From: Peter Kirk (peterkirk@qaya.org)
Date: Fri Mar 19 2004 - 12:34:40 EST
On 19/03/2004 08:16, brian@gael-image.com wrote:
>I have a confession to make. I don't really care, personally, about the whole
>dotted-i vs. undotted-i thing. When I write Irish, I use Roman typefaces and
>the standardized orthography. The real reason that I have tried to sustain this
>argument is my interest in the relationship between orthography and identity.
>
>Marion Gunn raised a question which I'd paraphrase as, How can continuance of
>dotless-i be guaranteed in Irish texts? By "guarantee," I take this to mean in
>all representations regardless of font selection--i.e., the underlying form vs.
>the surface form. In the ensuing discussion, this question was not answered.

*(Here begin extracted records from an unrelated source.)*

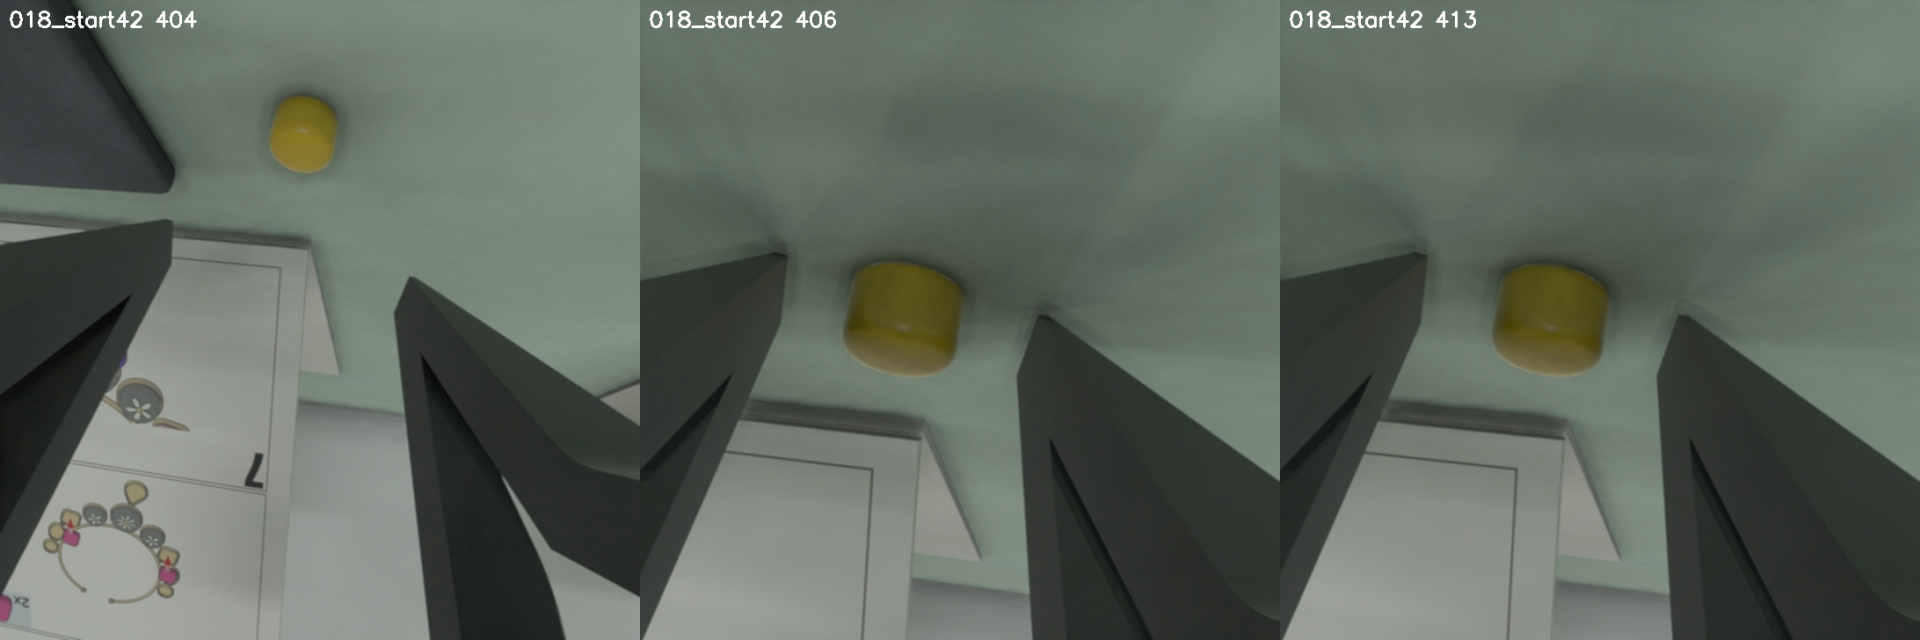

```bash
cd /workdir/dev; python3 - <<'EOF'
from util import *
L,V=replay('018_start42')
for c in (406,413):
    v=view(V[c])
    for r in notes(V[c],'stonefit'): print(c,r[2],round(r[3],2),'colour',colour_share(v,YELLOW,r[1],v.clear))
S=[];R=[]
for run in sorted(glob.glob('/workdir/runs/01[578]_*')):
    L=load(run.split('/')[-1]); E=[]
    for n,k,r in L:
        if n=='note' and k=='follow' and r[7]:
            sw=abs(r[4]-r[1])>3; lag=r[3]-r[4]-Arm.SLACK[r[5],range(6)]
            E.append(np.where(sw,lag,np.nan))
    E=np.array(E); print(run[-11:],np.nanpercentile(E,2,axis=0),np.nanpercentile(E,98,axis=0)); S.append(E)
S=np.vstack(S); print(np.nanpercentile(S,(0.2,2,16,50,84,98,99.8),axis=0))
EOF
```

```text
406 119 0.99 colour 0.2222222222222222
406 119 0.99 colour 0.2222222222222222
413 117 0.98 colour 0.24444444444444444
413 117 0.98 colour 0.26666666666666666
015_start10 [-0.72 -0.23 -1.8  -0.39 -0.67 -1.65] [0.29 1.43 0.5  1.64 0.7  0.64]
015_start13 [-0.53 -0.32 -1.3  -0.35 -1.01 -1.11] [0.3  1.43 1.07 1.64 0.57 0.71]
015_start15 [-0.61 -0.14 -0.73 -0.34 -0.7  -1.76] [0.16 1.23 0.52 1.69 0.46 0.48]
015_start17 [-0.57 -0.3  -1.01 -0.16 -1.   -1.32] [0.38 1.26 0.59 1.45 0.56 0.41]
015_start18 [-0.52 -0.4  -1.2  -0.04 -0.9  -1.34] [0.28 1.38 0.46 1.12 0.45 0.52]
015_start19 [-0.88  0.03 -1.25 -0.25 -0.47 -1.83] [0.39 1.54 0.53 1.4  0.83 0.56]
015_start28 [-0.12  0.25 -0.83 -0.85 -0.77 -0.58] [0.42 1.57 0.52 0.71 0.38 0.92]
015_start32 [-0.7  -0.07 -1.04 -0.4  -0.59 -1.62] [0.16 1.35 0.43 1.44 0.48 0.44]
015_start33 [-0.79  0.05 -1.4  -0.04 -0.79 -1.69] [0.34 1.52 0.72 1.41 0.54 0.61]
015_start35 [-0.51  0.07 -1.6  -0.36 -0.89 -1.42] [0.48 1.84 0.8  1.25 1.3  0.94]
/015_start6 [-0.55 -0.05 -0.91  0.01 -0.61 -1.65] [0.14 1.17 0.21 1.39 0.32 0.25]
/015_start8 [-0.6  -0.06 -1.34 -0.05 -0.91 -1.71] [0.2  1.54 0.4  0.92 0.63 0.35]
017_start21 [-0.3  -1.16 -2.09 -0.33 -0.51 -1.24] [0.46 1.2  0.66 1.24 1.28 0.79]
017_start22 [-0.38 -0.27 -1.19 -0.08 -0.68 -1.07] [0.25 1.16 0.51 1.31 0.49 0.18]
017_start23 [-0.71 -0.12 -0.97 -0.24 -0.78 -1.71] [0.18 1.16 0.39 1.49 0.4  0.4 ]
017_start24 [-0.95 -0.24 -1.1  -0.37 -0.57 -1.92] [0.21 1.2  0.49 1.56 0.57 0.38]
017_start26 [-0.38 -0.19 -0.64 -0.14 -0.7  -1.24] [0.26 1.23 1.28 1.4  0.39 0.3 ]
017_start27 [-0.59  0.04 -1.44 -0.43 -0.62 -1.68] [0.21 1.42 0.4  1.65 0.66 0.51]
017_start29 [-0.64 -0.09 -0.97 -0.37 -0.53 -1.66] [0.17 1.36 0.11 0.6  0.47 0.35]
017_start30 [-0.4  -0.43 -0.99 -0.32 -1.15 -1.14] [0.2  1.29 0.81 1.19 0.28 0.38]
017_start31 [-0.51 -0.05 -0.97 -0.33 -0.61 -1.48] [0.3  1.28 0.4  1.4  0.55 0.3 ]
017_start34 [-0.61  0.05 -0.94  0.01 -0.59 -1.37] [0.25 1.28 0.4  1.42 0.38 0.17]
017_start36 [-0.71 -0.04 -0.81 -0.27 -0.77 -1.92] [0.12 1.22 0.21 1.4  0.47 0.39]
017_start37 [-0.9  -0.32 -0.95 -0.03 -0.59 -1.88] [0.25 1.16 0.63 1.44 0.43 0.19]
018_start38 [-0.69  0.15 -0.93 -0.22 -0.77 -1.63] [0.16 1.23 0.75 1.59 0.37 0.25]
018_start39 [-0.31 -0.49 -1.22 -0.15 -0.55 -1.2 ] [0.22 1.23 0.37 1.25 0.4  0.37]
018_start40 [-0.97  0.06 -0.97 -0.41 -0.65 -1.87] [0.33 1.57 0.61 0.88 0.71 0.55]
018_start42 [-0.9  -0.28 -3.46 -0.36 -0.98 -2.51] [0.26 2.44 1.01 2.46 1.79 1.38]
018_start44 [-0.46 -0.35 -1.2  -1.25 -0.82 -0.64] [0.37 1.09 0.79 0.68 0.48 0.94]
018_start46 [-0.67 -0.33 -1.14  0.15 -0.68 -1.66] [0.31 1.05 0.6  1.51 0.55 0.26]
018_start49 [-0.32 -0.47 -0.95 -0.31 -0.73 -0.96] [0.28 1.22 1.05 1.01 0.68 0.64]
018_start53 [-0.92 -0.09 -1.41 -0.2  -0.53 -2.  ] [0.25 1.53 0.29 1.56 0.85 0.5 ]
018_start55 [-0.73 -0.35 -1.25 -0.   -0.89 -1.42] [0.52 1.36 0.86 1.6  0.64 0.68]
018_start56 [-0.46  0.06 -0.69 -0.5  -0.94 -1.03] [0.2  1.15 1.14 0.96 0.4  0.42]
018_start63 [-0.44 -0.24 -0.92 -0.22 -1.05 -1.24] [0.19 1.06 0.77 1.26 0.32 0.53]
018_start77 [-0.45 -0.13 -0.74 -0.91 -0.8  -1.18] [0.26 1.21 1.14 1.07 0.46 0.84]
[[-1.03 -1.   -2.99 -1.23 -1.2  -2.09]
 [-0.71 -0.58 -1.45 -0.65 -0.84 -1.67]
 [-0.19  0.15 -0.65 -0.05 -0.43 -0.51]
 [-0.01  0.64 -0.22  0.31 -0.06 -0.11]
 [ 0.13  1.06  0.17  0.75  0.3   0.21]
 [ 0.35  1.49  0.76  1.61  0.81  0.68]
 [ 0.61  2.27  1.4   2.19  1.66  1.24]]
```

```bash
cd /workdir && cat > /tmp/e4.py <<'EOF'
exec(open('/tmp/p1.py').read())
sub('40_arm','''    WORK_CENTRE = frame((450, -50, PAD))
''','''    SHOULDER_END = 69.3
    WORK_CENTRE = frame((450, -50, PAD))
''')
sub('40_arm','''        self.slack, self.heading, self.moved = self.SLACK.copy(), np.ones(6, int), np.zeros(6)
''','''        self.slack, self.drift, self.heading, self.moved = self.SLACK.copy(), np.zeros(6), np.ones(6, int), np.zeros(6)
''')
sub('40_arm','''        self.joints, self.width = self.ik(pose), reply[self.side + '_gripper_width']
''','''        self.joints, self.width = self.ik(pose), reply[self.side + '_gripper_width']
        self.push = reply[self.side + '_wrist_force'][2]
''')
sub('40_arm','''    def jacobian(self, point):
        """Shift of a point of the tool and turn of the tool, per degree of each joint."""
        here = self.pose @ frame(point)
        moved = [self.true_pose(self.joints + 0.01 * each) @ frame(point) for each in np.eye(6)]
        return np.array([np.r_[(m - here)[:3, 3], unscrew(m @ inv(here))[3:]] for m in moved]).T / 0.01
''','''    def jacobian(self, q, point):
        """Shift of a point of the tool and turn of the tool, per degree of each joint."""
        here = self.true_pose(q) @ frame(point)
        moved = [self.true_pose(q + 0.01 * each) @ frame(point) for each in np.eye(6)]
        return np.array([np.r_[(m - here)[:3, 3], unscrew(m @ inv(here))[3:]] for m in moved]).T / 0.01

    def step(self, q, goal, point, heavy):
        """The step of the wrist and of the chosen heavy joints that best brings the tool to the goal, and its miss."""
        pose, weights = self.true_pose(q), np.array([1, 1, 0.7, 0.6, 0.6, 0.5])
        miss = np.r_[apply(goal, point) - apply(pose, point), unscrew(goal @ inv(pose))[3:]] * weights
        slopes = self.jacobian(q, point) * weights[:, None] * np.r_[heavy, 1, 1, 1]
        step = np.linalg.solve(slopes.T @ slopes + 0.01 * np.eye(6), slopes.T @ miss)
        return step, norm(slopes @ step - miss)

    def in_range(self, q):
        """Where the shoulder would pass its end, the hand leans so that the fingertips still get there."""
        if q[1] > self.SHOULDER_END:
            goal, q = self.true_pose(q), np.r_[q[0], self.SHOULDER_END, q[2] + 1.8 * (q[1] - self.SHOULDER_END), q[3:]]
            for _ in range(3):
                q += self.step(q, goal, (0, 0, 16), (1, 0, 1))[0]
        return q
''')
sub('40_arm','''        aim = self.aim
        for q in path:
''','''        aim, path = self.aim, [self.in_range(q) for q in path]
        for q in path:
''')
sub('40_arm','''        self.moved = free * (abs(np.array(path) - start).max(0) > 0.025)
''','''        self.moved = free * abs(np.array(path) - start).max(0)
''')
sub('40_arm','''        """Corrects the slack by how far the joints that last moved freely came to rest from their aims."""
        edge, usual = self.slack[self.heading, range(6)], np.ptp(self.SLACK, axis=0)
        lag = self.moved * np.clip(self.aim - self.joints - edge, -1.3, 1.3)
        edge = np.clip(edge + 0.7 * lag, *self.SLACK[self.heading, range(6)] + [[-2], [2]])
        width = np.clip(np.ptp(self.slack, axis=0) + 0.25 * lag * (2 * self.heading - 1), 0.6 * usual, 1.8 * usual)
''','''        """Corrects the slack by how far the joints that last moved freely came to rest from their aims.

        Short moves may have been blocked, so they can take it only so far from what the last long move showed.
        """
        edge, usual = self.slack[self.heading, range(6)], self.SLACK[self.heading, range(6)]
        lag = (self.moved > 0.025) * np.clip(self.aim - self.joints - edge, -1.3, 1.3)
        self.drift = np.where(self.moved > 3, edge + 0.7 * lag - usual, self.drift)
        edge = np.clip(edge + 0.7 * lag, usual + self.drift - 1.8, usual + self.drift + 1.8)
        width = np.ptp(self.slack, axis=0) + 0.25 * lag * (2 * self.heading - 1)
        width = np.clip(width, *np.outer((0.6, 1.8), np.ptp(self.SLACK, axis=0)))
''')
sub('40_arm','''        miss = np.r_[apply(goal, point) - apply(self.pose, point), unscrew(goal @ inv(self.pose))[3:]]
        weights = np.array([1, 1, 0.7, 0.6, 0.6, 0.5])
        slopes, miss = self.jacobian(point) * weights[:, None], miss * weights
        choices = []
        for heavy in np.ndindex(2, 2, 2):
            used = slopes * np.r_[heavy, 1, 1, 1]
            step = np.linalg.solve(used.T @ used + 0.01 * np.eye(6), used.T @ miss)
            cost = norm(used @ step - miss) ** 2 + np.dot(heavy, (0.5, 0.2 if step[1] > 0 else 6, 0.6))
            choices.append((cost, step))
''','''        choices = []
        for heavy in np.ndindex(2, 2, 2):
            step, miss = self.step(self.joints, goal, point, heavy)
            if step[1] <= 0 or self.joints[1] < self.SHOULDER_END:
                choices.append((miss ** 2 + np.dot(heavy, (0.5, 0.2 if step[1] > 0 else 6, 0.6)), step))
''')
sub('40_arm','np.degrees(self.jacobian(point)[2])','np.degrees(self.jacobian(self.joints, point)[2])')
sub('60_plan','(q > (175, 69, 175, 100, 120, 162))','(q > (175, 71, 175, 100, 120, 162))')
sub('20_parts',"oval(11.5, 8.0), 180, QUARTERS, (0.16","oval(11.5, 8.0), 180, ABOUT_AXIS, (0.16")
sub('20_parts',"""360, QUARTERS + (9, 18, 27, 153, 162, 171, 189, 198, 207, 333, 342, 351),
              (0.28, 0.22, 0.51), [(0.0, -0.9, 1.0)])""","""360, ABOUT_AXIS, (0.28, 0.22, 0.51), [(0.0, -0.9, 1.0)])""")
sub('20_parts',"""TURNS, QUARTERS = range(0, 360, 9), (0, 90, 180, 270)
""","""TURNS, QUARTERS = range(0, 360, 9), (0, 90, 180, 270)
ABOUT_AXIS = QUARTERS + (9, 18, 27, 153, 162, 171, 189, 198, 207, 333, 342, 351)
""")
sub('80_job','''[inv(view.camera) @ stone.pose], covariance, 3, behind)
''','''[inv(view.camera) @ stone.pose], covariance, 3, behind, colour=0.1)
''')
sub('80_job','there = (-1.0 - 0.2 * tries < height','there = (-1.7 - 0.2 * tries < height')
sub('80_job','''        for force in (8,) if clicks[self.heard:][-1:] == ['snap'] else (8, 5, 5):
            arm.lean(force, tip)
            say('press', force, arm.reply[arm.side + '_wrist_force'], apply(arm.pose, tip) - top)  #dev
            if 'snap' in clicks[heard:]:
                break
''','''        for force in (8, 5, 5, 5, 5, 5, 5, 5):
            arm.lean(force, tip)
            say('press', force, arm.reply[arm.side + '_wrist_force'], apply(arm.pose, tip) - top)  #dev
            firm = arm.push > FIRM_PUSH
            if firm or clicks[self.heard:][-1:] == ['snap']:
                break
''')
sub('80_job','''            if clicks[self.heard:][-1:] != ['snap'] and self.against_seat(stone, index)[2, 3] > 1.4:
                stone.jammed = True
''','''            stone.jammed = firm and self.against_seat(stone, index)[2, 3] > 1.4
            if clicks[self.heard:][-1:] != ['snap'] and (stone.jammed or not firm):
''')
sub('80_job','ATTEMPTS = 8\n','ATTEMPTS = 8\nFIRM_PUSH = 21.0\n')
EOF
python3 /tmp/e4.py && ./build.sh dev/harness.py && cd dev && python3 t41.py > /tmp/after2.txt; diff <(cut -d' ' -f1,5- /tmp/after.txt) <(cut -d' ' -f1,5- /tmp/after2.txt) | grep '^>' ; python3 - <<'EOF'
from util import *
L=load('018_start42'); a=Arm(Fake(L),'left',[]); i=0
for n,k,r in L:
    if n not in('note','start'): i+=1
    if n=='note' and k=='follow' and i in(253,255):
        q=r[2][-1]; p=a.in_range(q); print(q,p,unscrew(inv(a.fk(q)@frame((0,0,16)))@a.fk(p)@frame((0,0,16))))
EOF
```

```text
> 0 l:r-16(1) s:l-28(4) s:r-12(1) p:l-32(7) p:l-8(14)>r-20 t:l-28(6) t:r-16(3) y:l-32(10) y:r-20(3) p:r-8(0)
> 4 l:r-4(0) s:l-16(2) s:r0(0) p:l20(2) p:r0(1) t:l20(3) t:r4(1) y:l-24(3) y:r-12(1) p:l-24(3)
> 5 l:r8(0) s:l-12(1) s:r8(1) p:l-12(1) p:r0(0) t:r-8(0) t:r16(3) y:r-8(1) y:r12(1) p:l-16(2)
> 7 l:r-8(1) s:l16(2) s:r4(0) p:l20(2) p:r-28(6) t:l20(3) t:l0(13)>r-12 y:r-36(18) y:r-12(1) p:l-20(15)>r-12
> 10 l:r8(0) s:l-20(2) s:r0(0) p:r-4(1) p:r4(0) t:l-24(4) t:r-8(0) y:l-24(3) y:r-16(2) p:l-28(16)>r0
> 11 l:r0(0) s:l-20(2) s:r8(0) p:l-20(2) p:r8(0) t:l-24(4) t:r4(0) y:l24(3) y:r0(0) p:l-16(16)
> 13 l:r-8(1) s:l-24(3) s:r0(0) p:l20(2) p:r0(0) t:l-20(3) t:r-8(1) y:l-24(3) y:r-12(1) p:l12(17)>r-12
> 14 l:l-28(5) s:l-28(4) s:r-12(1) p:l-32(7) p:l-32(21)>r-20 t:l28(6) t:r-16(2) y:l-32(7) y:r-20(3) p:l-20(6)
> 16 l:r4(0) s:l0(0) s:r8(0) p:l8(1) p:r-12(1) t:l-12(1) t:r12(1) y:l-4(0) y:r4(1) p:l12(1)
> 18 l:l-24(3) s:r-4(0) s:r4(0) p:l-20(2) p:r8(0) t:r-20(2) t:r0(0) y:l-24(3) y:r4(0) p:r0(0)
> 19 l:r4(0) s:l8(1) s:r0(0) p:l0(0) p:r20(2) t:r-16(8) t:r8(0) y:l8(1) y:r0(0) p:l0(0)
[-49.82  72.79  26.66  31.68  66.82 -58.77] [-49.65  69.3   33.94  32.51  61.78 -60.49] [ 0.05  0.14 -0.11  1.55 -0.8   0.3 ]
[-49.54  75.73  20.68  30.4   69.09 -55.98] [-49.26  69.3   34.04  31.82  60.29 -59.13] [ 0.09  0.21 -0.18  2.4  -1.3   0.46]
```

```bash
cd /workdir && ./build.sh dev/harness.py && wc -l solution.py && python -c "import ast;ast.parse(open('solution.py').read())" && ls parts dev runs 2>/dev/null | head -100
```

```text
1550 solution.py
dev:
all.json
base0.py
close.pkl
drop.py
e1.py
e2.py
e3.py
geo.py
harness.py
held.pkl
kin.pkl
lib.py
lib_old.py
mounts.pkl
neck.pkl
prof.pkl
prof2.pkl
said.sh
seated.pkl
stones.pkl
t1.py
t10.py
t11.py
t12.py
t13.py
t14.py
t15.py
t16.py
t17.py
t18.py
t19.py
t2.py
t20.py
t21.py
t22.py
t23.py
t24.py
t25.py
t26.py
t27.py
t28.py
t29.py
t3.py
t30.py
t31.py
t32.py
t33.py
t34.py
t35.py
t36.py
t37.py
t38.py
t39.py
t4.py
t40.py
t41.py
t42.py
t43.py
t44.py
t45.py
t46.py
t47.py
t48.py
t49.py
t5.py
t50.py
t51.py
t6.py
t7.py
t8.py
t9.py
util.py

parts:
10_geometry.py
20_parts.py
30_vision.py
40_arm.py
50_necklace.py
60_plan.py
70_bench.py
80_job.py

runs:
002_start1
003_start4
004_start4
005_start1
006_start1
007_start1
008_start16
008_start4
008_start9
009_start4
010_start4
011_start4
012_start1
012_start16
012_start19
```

>Instead, the question itself was dismissed as irrelevant and declared
>ignorant.
>
>
>
The problem is that this is NOT what she meant. If she and other Irish
speakers had requested that i was always left undotted in Irish language
texts, regardless of the font selection, then the obvious answer is the
one I suggested earlier, to use the dotless i character defined for
Turkish. But it seems that the requirement is for dots in some fonts and
no dots in other fonts. The only way to do that (and it is of course not
a guarantee) is to use different glyphs in different fonts.